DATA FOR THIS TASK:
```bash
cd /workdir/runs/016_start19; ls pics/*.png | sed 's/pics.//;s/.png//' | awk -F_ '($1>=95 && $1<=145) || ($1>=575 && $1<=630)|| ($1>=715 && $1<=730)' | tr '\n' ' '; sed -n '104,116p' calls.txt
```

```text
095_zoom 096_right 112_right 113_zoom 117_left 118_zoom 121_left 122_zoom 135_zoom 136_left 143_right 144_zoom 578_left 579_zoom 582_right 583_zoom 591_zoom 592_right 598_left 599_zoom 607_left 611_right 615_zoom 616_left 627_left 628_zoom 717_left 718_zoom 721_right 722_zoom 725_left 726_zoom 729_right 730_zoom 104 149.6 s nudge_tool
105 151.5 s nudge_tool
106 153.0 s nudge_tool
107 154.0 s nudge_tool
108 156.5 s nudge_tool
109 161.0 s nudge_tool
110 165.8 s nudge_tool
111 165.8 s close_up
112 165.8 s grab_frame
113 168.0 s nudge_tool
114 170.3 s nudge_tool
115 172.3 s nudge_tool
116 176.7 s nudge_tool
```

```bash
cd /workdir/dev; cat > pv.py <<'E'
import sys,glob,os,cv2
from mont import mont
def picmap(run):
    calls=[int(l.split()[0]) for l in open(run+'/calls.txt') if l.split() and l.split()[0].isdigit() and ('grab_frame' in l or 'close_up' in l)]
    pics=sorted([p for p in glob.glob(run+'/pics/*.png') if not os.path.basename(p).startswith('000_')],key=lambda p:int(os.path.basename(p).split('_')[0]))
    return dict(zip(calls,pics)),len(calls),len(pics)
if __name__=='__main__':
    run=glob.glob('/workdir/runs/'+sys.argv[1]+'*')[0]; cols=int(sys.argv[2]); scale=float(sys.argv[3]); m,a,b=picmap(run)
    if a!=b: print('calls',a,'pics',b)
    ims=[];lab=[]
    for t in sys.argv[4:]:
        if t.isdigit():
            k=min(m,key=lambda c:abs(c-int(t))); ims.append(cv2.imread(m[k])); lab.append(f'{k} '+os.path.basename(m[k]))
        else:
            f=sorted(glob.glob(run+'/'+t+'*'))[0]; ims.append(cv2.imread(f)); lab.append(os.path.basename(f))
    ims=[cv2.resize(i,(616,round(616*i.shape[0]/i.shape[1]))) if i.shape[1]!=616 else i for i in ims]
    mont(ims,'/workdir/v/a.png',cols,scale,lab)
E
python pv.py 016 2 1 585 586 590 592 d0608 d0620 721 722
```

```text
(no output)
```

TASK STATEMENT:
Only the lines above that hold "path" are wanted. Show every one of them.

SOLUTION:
    pics=sorted([p for p in glob.glob(run+'/pics/*.png') if not os.path.basename(p).startswith('000_')],key=lambda p:int(os.path.basename(p).split('_')[0]))
            k=min(m,key=lambda c:abs(c-int(t))); ims.append(cv2.imread(m[k])); lab.append(f'{k} '+os.path.basename(m[k]))
            f=sorted(glob.glob(run+'/'+t+'*'))[0]; ims.append(cv2.imread(f)); lab.append(os.path.basename(f))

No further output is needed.